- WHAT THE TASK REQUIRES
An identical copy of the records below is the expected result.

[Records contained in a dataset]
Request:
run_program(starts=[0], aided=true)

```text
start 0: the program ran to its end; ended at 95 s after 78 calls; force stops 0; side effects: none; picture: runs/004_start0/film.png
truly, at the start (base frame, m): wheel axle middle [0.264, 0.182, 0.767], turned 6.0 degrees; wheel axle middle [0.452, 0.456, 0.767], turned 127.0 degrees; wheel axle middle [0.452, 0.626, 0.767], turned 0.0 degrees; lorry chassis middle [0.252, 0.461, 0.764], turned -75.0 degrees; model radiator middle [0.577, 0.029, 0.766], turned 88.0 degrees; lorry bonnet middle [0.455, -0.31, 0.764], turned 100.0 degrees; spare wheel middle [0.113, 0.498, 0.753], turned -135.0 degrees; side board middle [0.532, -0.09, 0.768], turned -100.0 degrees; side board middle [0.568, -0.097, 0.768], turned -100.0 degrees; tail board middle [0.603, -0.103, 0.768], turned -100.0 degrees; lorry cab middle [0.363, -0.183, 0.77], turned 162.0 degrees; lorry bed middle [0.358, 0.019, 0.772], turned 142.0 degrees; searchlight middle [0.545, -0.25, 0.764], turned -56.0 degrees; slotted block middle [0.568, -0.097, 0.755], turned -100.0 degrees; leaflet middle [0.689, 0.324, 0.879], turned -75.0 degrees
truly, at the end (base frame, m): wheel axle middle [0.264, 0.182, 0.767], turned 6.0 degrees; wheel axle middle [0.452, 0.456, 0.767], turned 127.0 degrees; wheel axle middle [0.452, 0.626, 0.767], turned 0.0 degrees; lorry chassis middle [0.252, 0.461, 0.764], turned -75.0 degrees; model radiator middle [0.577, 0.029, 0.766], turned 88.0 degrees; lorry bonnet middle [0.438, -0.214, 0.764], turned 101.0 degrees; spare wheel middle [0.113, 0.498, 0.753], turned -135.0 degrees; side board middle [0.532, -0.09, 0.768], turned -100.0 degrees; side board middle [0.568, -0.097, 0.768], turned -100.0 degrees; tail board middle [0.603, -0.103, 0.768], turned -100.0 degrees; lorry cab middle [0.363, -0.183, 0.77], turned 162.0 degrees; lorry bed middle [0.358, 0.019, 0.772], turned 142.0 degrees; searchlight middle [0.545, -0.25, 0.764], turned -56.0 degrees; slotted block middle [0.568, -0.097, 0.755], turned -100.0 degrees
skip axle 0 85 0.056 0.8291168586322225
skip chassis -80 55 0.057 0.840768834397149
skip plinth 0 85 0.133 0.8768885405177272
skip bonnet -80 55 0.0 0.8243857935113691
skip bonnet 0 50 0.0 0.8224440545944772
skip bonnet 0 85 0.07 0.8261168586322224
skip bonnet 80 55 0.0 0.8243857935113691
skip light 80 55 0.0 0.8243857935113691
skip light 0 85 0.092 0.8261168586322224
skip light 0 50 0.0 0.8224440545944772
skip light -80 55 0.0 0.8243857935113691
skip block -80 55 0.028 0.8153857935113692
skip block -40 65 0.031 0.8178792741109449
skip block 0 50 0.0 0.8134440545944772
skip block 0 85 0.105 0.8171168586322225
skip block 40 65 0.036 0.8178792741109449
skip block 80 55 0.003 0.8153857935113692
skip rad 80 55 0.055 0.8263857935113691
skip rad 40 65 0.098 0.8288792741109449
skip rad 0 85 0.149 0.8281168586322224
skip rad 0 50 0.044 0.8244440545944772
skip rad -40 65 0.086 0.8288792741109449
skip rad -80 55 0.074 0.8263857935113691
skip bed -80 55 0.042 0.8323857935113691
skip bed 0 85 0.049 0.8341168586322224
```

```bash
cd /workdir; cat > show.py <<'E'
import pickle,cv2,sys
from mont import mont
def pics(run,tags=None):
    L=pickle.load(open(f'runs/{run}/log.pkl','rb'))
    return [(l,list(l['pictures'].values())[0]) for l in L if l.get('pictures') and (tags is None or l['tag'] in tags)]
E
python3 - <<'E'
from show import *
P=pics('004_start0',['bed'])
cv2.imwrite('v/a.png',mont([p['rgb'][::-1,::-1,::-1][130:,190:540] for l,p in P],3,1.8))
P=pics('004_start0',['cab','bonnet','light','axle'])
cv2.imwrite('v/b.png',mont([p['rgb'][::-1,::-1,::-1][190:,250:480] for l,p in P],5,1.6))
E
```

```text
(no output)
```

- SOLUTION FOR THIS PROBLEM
Request:
run_program(starts=[0], aided=true)

```text
start 0: the program ran to its end; ended at 95 s after 78 calls; force stops 0; side effects: none; picture: runs/004_start0/film.png
truly, at the start (base frame, m): wheel axle middle [0.264, 0.182, 0.767], turned 6.0 degrees; wheel axle middle [0.452, 0.456, 0.767], turned 127.0 degrees; wheel axle middle [0.452, 0.626, 0.767], turned 0.0 degrees; lorry chassis middle [0.252, 0.461, 0.764], turned -75.0 degrees; model radiator middle [0.577, 0.029, 0.766], turned 88.0 degrees; lorry bonnet middle [0.455, -0.31, 0.764], turned 100.0 degrees; spare wheel middle [0.113, 0.498, 0.753], turned -135.0 degrees; side board middle [0.532, -0.09, 0.768], turned -100.0 degrees; side board middle [0.568, -0.097, 0.768], turned -100.0 degrees; tail board middle [0.603, -0.103, 0.768], turned -100.0 degrees; lorry cab middle [0.363, -0.183, 0.77], turned 162.0 degrees; lorry bed middle [0.358, 0.019, 0.772], turned 142.0 degrees; searchlight middle [0.545, -0.25, 0.764], turned -56.0 degrees; slotted block middle [0.568, -0.097, 0.755], turned -100.0 degrees; leaflet middle [0.689, 0.324, 0.879], turned -75.0 degrees
truly, at the end (base frame, m): wheel axle middle [0.264, 0.182, 0.767], turned 6.0 degrees; wheel axle middle [0.452, 0.456, 0.767], turned 127.0 degrees; wheel axle middle [0.452, 0.626, 0.767], turned 0.0 degrees; lorry chassis middle [0.252, 0.461, 0.764], turned -75.0 degrees; model radiator middle [0.577, 0.029, 0.766], turned 88.0 degrees; lorry bonnet middle [0.438, -0.214, 0.764], turned 101.0 degrees; spare wheel middle [0.113, 0.498, 0.753], turned -135.0 degrees; side board middle [0.532, -0.09, 0.768], turned -100.0 degrees; side board middle [0.568, -0.097, 0.768], turned -100.0 degrees; tail board middle [0.603, -0.103, 0.768], turned -100.0 degrees; lorry cab middle [0.363, -0.183, 0.77], turned 162.0 degrees; lorry bed middle [0.358, 0.019, 0.772], turned 142.0 degrees; searchlight middle [0.545, -0.25, 0.764], turned -56.0 degrees; slotted block middle [0.568, -0.097, 0.755], turned -100.0 degrees
skip axle 0 85 0.056 0.8291168586322225
skip chassis -80 55 0.057 0.840768834397149
skip plinth 0 85 0.133 0.8768885405177272
skip bonnet -80 55 0.0 0.8243857935113691
skip bonnet 0 50 0.0 0.8224440545944772
skip bonnet 0 85 0.07 0.8261168586322224
skip bonnet 80 55 0.0 0.8243857935113691
skip light 80 55 0.0 0.8243857935113691
skip light 0 85 0.092 0.8261168586322224
skip light 0 50 0.0 0.8224440545944772
skip light -80 55 0.0 0.8243857935113691
skip block -80 55 0.028 0.8153857935113692
skip block -40 65 0.031 0.8178792741109449
skip block 0 50 0.0 0.8134440545944772
skip block 0 85 0.105 0.8171168586322225
skip block 40 65 0.036 0.8178792741109449
skip block 80 55 0.003 0.8153857935113692
skip rad 80 55 0.055 0.8263857935113691
skip rad 40 65 0.098 0.8288792741109449
skip rad 0 85 0.149 0.8281168586322224
skip rad 0 50 0.044 0.8244440545944772
skip rad -40 65 0.086 0.8288792741109449
skip rad -80 55 0.074 0.8263857935113691
skip bed -80 55 0.042 0.8323857935113691
skip bed 0 85 0.049 0.8341168586322224
```

```bash
cd /workdir; cat > show.py <<'E'
import pickle,cv2,sys
from mont import mont
def pics(run,tags=None):
    L=pickle.load(open(f'runs/{run}/log.pkl','rb'))
    return [(l,list(l['pictures'].values())[0]) for l in L if l.get('pictures') and (tags is None or l['tag'] in tags)]
E
python3 - <<'E'
from show import *
P=pics('004_start0',['bed'])
cv2.imwrite('v/a.png',mont([p['rgb'][::-1,::-1,::-1][130:,190:540] for l,p in P],3,1.8))
P=pics('004_start0',['cab','bonnet','light','axle'])
cv2.imwrite('v/b.png',mont([p['rgb'][::-1,::-1,::-1][190:,250:480] for l,p in P],5,1.6))
E
```

```text
(no output)
```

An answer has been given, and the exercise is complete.